The tear gas had barely dissipated in Paris when activists and labor unions announced more national strikes and mass demos, set for Feb. 7 and Feb. 11, as both left-wing and far-right lawmakers vowed to block Macron’s plan.

Macron says he’s determined not to back down. But he faces resistance from an unexpected force, which is growing in strength: college students and young adults, many of whom have yet to join the workforce, and who are many decades away from retiring.

Indeed, the French president is one of many leaders confronting two phenomena on a collision course: A revolt against overwork among younger generations; and governments’ need for people to work longer, and retire older, to avoid having pension obligations swamp their budgets.

In France this week, Gen Z protesters were out on the streets in support of their future selves. “RIP my retirement in good health,” read one handwritten sign held by a young man on a Paris street on Tuesday. Another read, “retirement before arthritis.”

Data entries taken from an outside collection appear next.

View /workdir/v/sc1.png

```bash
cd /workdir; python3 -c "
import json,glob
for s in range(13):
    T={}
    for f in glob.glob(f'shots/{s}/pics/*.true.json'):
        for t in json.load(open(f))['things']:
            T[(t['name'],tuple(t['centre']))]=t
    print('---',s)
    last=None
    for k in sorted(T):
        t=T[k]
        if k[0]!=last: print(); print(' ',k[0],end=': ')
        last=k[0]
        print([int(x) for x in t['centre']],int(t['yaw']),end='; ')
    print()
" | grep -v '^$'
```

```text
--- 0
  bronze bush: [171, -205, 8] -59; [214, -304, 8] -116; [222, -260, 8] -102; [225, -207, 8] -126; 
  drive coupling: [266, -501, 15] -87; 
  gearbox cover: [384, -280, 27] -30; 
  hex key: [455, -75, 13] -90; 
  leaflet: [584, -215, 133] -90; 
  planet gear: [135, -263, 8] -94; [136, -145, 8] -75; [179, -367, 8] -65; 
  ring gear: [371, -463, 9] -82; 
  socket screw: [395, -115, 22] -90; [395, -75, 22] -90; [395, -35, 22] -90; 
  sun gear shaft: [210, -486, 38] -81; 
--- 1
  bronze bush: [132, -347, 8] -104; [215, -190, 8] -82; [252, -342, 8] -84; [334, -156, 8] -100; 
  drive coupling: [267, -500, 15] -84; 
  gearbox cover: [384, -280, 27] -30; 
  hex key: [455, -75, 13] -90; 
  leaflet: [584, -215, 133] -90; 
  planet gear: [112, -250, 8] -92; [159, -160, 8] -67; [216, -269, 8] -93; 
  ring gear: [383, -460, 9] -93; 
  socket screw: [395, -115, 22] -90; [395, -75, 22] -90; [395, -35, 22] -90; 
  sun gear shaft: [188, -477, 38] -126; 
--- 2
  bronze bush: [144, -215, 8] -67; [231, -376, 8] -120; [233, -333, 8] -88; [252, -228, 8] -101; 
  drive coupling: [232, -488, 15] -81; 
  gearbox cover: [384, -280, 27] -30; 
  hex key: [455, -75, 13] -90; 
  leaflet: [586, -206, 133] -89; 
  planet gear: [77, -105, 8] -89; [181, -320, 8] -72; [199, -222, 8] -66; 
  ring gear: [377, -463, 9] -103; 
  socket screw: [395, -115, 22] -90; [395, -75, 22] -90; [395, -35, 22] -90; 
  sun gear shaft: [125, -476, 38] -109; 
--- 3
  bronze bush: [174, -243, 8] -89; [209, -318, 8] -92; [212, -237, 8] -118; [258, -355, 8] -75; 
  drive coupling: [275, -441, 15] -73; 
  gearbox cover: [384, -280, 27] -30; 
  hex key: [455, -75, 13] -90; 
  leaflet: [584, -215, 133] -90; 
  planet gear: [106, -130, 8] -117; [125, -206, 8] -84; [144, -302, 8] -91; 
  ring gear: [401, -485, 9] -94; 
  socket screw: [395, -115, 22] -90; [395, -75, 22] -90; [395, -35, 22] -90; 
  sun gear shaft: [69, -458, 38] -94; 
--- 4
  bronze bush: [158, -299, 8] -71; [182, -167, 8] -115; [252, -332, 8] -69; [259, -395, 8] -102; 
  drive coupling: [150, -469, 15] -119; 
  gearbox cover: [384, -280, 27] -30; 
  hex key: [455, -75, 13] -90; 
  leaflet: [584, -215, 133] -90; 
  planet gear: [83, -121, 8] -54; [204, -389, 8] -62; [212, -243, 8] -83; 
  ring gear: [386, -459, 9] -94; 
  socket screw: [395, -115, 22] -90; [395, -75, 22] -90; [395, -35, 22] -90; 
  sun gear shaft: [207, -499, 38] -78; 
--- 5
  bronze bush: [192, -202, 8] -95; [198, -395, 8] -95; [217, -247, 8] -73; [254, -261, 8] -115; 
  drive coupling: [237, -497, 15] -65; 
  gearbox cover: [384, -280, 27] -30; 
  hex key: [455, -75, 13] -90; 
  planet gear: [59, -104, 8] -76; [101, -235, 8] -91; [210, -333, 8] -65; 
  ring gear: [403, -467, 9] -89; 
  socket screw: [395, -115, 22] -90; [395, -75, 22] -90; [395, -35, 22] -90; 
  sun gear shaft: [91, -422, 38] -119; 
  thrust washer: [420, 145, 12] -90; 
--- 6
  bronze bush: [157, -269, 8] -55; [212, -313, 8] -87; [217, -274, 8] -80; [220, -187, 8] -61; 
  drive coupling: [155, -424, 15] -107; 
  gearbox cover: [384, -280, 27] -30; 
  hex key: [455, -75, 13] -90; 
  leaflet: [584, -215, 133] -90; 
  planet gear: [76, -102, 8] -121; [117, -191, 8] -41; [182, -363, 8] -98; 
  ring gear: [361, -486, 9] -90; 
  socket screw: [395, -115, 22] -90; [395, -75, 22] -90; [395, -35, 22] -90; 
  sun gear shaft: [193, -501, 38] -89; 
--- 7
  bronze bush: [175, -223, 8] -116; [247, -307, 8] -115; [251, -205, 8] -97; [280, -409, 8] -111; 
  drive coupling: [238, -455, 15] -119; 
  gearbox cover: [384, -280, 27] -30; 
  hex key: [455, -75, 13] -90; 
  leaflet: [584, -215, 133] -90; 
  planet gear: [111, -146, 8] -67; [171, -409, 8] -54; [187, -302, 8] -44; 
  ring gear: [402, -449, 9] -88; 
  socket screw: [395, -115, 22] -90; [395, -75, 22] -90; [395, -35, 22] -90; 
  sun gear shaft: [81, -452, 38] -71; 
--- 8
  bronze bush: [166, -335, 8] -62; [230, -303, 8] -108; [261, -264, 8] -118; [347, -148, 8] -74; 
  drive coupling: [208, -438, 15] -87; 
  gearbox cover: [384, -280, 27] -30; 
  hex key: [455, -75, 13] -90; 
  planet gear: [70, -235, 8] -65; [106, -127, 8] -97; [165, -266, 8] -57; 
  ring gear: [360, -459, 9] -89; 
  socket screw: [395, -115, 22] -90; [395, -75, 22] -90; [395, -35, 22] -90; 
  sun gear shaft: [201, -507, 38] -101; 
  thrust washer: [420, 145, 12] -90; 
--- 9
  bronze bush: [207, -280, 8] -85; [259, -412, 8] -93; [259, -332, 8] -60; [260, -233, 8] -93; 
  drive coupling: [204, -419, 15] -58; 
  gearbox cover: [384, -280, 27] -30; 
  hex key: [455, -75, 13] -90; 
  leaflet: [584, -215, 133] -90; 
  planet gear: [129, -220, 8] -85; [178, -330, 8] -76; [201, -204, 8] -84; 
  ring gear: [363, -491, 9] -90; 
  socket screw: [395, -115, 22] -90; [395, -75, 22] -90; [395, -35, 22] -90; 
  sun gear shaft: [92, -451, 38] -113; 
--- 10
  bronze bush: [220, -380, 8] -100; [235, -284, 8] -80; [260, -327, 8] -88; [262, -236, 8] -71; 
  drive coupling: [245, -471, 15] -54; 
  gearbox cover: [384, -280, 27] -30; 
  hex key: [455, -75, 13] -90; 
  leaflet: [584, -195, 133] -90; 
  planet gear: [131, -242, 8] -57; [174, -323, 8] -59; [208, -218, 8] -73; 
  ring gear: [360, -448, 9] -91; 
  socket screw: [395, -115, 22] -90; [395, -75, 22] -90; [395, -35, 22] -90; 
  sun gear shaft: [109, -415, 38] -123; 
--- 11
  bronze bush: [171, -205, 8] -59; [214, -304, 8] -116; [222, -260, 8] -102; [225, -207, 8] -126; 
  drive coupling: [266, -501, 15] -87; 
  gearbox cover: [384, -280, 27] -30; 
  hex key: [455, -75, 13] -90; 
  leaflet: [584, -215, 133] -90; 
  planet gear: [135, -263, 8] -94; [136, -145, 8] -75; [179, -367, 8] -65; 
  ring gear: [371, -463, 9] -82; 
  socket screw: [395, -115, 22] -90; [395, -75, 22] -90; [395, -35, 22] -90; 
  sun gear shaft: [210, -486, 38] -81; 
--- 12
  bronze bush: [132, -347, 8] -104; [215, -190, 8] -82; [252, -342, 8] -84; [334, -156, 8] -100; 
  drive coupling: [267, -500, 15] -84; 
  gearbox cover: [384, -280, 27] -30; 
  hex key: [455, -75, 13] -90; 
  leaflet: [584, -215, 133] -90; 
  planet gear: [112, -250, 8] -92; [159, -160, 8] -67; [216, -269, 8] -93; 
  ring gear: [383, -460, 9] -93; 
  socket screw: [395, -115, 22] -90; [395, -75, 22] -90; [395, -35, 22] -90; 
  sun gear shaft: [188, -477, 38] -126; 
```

About 150,000 university students joined Tuesday’s protests, according to student organizations, which have already begun aiming to boost those numbers at next week’s demonstrations. “There’s a lot of work being doing on the campuses,” says Lucas Boutillier, 19, a sophomore political science student at the University of Picardie, in Macron’s hometown of Amiens. “We’ll mobilize even more for next week,” he told Fortune on Wednesday. “We really believe we can block the reform.”

Two-thirds oppose raising the retirement age

About two-thirds of French voters oppose raising the retirement age, according to an Ifop poll released last Sunday. The longer the fight over pensions drags out, the more it could cost the world’s seventh-biggest economy. Macron says France can no longer afford its pensions unless it raises the eligibility age.

“This, to save 1% of GDP? It’s ridiculous!” François Ruffin, 47, a left-wing member of parliament, railed on a Left Bank street on Tuesday, referring to estimates of the fiscal boost that could come from people working two years longer. The government, he says, “should tell the French they know they work hard, and are going to find ways to improve their lives.” A large banner nearby featured the logo of French auto giant Renault, with the words: “Two years + for their profits? Non merci!

Two decades in retirement

Under Macron’s plan, France’s retirement age would gradually increase between now and 2030, with new employees eased into a streamlined pension system. Such change seems urgent. Public pensions make up 13% of France’s GDP, the second-highest in the 27-nation European Union. By contrast, Social Security payments comprise 5% of U.S. GDP. The life expectancy of the average French person is 82 years (nearly five years more than the average American). In effect, that means the average French retiree draws pension benefits for 20 years. By some estimates, only one in three French people work past 60.

Economists warn of looming disaster, not only in France, but in most advanced countries—as the number of retirees grows sharply in relation to the number of working-age adults. Across the 38 wealthy nations that make up the Organization of Economic Cooperation and Development, the ratio of people 65 and older to people aged 20 to 64 will more than double over the next few decades, from 22% now to 46% in 2050.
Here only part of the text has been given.